Bonjour madame la directrice,
Je viens vers vous pour mon rapport hebdomadaire sur la crèche Les petites bobines.
Je suis au regret de vous annoncer que le petit Roland Emmerich a une fois encore cassé un lot de jouets. Les vaisseaux spatiaux, cette fois-ci. Il est intenable depuis que son meilleur ami Michael Bay garde pour lui les Tortues ninjas et les Transformers (il faudrait d’ailleurs en racheter un lot, il les a complétement usés). Le petit Spielberg ne sort plus de la bibliothèque et s’est pris de passion pour Roal Dahl. Nous craignons que cela ne bride son imagination. Quant au petit Onteniente, au risque de me répéter, madame, il n’a pas sa place chez nous, il doit être placé en institut spécialisé. Il nous a refait une crise maillot de bain / blagues de Bigard. Les autres petites bobines pleurent en sa présence.
Mais si je vous écris, c’est surtout pour vous parler du petit Zack Snyder. Il a toujours été pour nous une source d’enthousiasme. Rappelez-vous comme il nous a amusés quand il s’est mis à rejouer les péplums qu’il regardait avec son père ? Avec un slip et un drap noué autour du cou, il nous faisait toute une histoire.
En atelier d’arts plastiques, il a réussi à tenir toute une séance juste avec des tests de Rorschach.
Par contre, nous n’avons jamais compris sa subite passion pour les hiboux. Et puis, il a fallu que nous nous fâchions quand il a pris les poupées Barbie. Il en a abimé un bon paquet en les utilisant comme samouraï, guerrière…
Et il y a eu cette fois où il a recommencé à mettre un drap autour du cou et un slip. Sauf que cette fois, on lui a fait mettre sur le pantalon, nous étions en hiver tout de même.
Peut-être avons-nous cassé là son entrain. Enfant si enjoué, il est devenu ennuyeux. Son Superman a plombé l’ambiance. Soit dit entre nous, nous lui demandons parfois de le refaire pour endormir les plus coriaces à la sieste.
En vérité, nous nous demandons s’il n’est pas jaloux du petit Nolan, qui était si adorable quand il jouait avec son Batman. Je dois dire qu’il était devenu le chouchou de la crèche à ce moment-là. Peut-être Zack a-t-il fait Superman pour attirer de nouveau notre attention ? Sûrement. Sauf que cela a empiré les choses : ses camarades l’ont boudé.
Depuis, Zackounet a régressé. Il n’est plus propre. Nous, excusez-moi l’expression, baignons dans la merde. Il adore monter sur le trône, mais ne veut rien lâcher. Et il boude quand on lui propose une couche de bon sens. Il préfère tout salir. Il met ses selles partout, dans le moindre interstice, dans le moindre détail.
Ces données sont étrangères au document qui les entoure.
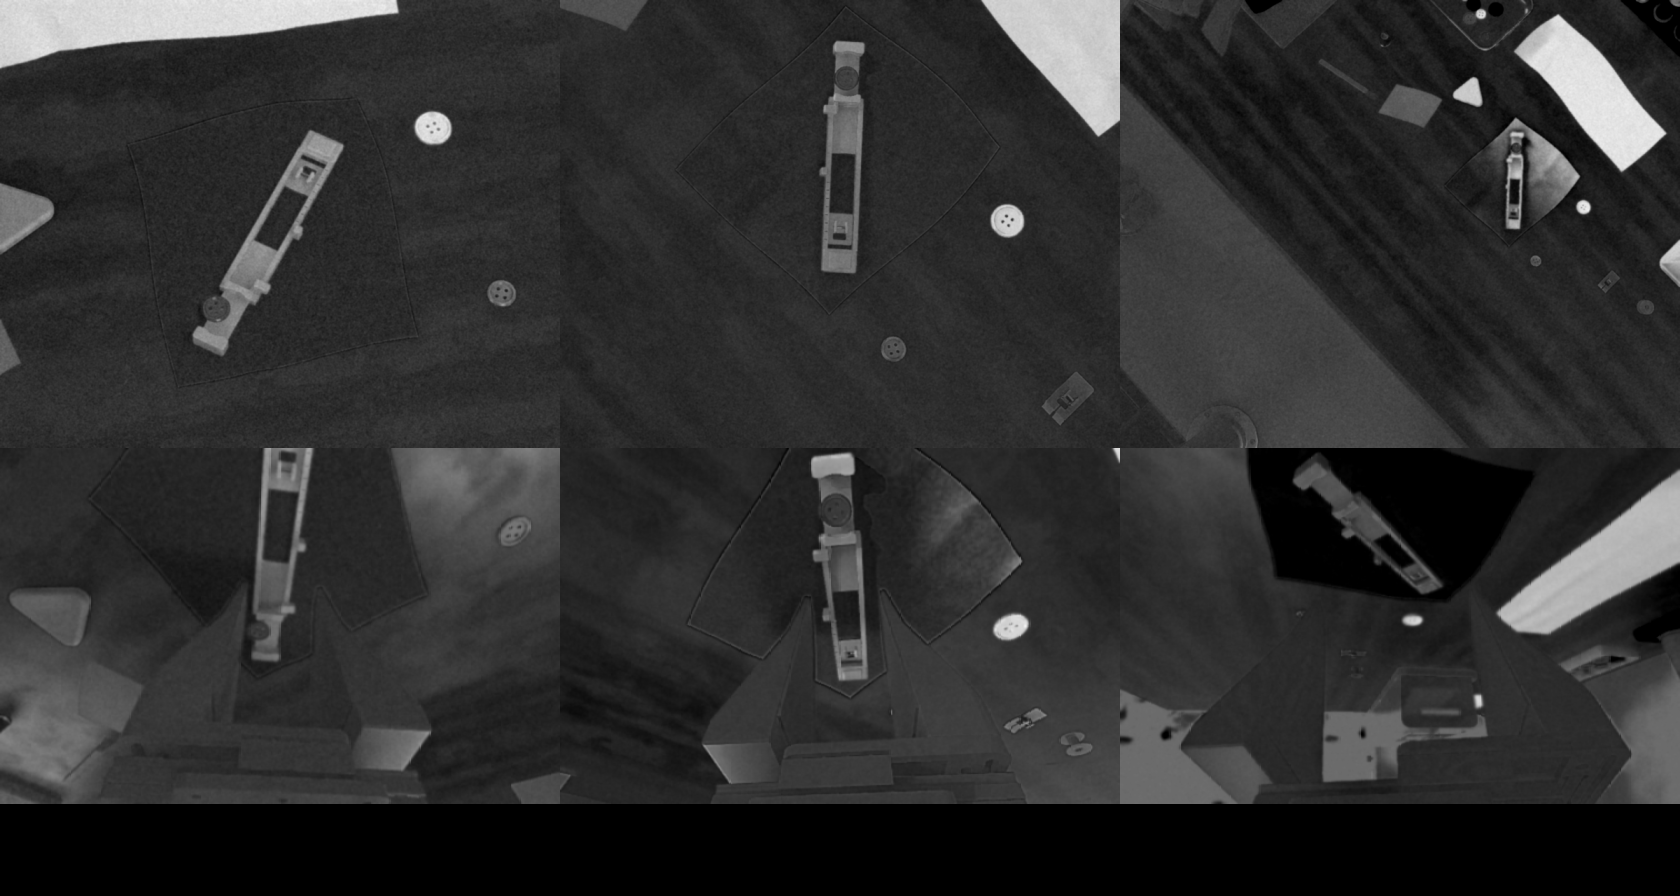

Il fout sa merde au sens propre ( ?) comme au figuré. Zack a demandé à ses copains de choisir entre Superman et Batman, entre lui et Christopher. Il y a eu des bagarres. Mais Christopher n’aime pas se battre, alors il s’est mis à ressortir les vieux jouets du petit Kubrick. Et dès qu’il a eu le dos tourné, Zack a piqué la figurine Batman. Et il l’a complètement abimée. Elle est méconnaissable. Il l’a tellement écrabouillée qu’on dirait un monsieur patate cramé.
Comme ça ne suffisait pas, il a multiplié les cacas nerveux et s’est mis à courir dans tous les sens, sans aucune logique. Il a sorti Willy, le poisson rouge de la crèche, de son bocal et lui a dessiné des motifs tribaux au feutre indélébile, avant de le jeter dans les toilettes. Il a aussi introduit notre figurine du Père Noël dans une prise électrique. Et nous ne comprenons toujours pas comment il s’est procuré une poupée vintage de Xena la guerrière.
Bien entendu, toutes les figurines devront être passées à la Javel.
Plus personne ne veut rester avec lui. A tel point qu’il a fini par demander au petit Emmerich de jouer avec lui. Et ce qui devait arriver arriva… Il ne reste plus rien des jouets. Résultat, Zack est venu nous voir en pleurant, son Superman brisé en deux, et en nous demandant si on pouvait le recoller.
Il était tellement triste que nous avons accepté. Du coup, pendant que la colle sèche, il prépare un nouveau jeu avec Batmonsieur patate cramée, Xena, le père Noël électrifié et un Nemo avec du stylo (Simon Wincer a tiré la chasse avant que nous ne récupérions Willy, pour le « sauver »).
Je ne vous cacherai pas madame la directrice que nous hésitons à lui rendre son Superman. Nous en sommes à notre troisième lessive aujourd’hui.